She would do anything for her daughter. But how stupid she had been, refusing to greet von Dincklage the one time he came into her Boutique Fantastique. Even her beau, Henry, that good-natured man, had been angry when she’d told him about it.

“Don’t you know who he is, who he’s likely to become, under Hitler?” he’d muttered, his words forming around the huge cigar jammed in his mouth so that the dangerous sentence chugged like a train leaving the station in a cloud of smoke. “Bloody hell, Elsa, just bloody hell.” They were still in bed in his apartment on Upper Grosvenor Street, and he’d turned his naked back to her.

She’d never make that mistake again. She didn’t know, not then, that von Dincklage would be the German officer carrying the life-and-death knowledge of when the Wehrmacht would begin its march on France, when it would approach Paris and turn the city into a prison.

No excuses, though, she told herself. You have to protect your daughter, and you can’t afford mistakes.

For months she’d been thinking of how to get an ear, a good set of eyes, inside the Chanel salon, how to get the information that would not be whispered in her own salon because she’d made her own loyalties too well known. Schiap, the Bolshevik lover; Schiap, who had refused to have lunch with Mussolini, who was a little too obvious in her hatred of Hitler, even though so many of her very wealthy customers supported him. The Duchess of Windsor still came in and bought new seasonal outfits, but when she ordered clothes for a visit to Germany she ordered only from Chanel. Hitler approved of sensible Chanel, though it was said he thought women looked best in traditional German costumes.

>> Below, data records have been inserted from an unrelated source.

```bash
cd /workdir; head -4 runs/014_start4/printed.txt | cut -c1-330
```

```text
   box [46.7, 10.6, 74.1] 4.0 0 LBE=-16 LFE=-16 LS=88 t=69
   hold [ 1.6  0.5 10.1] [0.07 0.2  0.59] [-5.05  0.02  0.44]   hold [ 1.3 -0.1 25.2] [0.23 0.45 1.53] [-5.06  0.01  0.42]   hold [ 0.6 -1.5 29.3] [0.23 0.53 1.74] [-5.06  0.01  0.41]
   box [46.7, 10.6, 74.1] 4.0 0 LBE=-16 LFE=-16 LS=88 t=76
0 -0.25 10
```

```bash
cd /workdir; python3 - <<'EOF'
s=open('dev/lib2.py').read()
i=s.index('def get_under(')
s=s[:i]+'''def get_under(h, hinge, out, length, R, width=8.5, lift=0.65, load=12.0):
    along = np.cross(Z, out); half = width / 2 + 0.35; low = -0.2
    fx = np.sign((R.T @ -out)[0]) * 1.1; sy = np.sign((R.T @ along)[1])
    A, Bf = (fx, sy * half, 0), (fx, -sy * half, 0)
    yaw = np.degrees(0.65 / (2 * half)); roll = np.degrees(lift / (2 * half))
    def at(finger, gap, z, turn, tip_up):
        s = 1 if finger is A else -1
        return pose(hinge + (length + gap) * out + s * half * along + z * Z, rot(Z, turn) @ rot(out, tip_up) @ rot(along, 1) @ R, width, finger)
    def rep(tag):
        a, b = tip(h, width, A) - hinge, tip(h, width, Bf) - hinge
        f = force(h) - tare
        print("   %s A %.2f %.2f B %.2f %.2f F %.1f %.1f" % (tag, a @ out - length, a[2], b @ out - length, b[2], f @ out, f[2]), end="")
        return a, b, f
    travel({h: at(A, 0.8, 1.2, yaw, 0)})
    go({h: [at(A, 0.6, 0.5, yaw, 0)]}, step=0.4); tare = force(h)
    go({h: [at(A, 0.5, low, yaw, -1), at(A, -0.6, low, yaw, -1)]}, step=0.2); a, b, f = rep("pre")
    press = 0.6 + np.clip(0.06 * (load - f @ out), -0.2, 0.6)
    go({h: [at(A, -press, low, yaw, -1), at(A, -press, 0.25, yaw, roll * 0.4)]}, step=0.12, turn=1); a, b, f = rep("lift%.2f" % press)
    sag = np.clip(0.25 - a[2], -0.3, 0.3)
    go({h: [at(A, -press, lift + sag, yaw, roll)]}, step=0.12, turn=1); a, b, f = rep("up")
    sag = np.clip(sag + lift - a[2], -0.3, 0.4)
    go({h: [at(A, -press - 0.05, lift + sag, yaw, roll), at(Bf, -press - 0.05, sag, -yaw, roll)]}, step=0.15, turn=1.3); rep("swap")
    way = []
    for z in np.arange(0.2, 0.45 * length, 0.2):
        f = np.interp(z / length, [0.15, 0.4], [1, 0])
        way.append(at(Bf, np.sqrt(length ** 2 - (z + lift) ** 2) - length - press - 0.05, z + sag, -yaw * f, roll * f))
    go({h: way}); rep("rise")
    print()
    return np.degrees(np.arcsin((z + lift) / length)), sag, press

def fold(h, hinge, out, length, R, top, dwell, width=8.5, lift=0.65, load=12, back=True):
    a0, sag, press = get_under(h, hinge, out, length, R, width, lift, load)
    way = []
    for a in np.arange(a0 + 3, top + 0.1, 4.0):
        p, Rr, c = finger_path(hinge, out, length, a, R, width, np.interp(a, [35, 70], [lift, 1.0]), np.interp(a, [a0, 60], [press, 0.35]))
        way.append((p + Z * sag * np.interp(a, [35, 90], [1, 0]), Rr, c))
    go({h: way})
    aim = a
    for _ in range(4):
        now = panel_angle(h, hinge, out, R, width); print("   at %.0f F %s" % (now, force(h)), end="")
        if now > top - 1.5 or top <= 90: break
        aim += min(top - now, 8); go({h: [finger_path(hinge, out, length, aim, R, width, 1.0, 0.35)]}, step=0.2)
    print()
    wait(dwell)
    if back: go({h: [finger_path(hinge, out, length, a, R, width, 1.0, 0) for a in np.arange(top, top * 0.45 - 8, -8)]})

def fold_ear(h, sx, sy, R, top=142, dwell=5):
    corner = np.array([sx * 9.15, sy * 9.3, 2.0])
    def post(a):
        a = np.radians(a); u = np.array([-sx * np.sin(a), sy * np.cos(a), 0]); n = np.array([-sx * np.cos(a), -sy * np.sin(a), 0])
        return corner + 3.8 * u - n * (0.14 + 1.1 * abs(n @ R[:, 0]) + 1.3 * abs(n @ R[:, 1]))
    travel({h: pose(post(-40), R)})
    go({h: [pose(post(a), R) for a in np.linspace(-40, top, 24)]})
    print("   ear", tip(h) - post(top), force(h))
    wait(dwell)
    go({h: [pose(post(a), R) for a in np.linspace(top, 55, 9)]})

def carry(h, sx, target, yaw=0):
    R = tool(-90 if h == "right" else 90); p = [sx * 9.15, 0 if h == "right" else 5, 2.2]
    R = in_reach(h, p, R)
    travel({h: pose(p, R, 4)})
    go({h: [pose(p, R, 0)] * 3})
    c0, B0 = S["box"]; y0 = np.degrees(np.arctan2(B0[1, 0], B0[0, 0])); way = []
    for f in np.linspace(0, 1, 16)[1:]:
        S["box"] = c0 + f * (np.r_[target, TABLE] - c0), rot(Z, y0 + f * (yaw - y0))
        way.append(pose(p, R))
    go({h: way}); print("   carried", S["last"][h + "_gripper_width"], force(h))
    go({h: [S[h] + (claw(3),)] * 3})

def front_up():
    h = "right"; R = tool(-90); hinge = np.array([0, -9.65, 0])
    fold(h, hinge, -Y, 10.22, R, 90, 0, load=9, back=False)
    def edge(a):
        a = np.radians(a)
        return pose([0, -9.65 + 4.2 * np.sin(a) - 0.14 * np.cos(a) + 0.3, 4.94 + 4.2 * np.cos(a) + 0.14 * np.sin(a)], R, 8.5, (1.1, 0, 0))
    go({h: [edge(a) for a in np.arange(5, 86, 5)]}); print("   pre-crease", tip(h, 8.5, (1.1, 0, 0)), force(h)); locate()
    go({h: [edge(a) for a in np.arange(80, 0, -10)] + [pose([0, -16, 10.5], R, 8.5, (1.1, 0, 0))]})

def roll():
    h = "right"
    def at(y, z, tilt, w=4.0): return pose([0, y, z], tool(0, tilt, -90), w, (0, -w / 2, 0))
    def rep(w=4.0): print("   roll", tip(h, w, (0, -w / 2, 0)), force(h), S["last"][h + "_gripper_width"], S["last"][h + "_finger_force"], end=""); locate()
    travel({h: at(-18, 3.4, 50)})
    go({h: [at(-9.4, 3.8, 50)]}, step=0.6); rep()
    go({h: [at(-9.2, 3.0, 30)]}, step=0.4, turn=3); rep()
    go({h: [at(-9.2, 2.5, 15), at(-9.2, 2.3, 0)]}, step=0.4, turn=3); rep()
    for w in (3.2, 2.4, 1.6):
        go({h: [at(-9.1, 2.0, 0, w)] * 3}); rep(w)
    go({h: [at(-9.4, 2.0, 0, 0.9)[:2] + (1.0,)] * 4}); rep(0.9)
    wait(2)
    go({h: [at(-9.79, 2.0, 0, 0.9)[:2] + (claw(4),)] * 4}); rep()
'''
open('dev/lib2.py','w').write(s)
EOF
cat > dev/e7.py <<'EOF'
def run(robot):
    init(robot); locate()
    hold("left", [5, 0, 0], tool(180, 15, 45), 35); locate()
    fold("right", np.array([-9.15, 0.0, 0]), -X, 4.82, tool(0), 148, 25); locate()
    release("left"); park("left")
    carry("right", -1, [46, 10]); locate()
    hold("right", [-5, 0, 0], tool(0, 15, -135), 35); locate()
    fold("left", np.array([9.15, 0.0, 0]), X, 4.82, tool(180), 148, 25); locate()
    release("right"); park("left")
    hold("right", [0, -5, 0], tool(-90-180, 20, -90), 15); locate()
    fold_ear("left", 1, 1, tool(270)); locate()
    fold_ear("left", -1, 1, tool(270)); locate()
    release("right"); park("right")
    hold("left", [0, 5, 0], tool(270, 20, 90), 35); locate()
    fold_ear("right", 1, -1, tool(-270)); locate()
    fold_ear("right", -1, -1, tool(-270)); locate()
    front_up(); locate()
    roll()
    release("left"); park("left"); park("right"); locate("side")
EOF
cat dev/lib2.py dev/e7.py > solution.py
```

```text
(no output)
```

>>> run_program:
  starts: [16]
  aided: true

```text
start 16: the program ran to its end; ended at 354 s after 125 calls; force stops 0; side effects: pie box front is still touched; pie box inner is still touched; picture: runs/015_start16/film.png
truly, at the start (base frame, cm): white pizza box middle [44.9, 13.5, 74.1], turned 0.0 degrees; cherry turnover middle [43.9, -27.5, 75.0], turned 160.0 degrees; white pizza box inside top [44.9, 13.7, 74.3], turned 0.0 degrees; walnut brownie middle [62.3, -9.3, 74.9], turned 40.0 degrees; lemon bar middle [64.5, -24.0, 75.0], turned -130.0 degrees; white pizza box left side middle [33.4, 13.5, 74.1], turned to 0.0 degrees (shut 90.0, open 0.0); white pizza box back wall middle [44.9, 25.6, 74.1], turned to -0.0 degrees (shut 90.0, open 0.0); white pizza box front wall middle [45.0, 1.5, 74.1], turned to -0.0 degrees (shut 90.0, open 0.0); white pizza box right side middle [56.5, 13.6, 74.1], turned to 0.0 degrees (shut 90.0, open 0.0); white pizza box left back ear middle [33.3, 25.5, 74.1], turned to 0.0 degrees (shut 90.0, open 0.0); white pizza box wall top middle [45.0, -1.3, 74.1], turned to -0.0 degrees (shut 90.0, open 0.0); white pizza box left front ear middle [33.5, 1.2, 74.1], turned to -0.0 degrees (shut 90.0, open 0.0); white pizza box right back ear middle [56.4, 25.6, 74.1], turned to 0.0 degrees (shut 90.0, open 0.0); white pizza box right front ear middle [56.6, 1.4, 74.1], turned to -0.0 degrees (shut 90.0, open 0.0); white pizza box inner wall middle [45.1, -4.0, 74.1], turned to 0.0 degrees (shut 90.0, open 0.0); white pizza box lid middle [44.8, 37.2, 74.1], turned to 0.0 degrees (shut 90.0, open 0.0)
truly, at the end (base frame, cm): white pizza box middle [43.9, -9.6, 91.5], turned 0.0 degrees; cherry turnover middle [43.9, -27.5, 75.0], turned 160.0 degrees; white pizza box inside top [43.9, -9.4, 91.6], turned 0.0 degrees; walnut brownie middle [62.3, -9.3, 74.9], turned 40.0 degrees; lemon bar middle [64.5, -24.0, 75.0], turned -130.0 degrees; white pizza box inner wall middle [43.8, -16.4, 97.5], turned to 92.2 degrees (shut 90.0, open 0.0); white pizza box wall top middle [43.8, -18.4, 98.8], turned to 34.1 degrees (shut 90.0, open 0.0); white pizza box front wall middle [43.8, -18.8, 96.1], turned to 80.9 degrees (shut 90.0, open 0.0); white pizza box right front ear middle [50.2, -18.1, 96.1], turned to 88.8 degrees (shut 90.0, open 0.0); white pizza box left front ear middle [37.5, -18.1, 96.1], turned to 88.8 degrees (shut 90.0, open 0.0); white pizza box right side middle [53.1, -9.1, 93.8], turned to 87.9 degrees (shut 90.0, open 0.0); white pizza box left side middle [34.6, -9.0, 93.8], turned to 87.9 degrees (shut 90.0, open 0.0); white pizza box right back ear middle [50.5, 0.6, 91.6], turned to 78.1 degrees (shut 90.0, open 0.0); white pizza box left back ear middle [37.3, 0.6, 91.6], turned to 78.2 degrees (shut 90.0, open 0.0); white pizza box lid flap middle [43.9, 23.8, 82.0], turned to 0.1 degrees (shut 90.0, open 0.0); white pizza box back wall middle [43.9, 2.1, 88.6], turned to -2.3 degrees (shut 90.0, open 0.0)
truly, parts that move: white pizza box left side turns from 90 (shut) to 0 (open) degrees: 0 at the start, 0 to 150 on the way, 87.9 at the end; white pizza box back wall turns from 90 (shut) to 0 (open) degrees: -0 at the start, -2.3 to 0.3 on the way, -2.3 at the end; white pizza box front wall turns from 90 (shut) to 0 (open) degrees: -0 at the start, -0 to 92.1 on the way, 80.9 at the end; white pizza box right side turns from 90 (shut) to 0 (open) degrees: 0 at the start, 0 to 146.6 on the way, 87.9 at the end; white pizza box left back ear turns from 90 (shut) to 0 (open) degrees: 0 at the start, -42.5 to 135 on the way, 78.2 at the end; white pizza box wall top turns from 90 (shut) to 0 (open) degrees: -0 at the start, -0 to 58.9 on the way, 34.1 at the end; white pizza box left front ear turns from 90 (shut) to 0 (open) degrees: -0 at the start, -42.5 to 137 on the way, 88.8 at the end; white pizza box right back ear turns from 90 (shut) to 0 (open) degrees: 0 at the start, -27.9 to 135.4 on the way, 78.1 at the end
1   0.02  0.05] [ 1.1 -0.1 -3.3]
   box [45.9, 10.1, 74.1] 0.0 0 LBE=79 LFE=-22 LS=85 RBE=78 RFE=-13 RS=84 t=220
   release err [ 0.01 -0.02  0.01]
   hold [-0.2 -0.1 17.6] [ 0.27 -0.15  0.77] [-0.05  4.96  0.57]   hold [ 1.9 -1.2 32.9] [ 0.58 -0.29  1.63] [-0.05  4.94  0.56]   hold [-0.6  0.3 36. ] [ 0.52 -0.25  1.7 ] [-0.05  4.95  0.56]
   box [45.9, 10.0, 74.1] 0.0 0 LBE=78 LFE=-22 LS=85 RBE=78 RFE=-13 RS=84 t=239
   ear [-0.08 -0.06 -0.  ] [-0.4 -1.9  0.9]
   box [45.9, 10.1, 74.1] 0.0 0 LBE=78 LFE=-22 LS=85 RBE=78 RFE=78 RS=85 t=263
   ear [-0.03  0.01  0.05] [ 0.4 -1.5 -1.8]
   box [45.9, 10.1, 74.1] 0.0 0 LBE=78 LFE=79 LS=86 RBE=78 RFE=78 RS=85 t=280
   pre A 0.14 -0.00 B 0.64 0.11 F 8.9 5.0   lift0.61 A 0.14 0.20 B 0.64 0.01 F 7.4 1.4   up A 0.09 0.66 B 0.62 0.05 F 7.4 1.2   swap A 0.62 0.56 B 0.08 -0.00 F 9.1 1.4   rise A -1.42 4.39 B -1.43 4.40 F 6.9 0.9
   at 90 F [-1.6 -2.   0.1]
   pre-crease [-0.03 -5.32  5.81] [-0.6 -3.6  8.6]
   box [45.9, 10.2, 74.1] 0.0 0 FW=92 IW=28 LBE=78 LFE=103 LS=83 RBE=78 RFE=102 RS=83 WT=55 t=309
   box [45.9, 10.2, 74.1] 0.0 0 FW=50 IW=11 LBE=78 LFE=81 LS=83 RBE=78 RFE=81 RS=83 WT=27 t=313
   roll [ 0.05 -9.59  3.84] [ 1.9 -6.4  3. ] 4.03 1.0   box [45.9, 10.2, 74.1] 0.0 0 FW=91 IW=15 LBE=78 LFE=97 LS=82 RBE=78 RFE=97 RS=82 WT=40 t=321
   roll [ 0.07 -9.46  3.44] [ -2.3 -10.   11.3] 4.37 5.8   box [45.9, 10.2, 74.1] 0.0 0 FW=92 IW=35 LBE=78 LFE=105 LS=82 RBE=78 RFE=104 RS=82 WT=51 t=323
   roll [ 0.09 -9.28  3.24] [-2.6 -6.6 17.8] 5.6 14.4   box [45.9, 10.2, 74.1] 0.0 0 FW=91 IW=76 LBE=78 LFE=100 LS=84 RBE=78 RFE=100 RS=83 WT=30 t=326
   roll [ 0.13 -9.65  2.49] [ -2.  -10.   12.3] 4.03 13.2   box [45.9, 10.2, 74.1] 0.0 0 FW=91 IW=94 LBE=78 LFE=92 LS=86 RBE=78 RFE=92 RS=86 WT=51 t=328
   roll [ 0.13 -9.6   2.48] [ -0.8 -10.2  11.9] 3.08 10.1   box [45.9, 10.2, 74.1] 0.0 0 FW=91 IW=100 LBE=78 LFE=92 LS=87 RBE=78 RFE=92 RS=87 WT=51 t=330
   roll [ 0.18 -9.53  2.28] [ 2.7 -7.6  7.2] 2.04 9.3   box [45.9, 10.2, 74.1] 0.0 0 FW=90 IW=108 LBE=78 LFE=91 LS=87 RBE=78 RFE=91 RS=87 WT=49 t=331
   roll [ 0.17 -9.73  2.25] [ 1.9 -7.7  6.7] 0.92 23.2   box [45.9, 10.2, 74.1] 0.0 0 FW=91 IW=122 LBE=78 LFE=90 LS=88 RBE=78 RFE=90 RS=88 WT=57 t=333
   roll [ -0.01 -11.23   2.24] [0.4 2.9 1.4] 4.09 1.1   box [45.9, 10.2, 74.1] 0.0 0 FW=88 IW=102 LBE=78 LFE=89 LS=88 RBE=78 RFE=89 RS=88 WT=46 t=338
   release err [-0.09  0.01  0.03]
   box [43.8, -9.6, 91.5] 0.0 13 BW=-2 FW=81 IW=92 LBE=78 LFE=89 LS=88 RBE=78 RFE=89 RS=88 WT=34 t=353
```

God, how ugly those Fraus must look in that Berchtesgaden eyrie, in their aprons and dirndls and braids coiled over their ears like huge snails. The blouses, though, the puffed sleeves and embroidery . . . those could be interesting. Things were getting complicated in Paris, and a bit of nostalgia might suit the new mood.

Schiap reached for a piece of paper and pencil—there were piles of them placed in every room. Artists never knew when inspiration would strike, and an idea could be easily lost between first thought and a finally discovered pencil.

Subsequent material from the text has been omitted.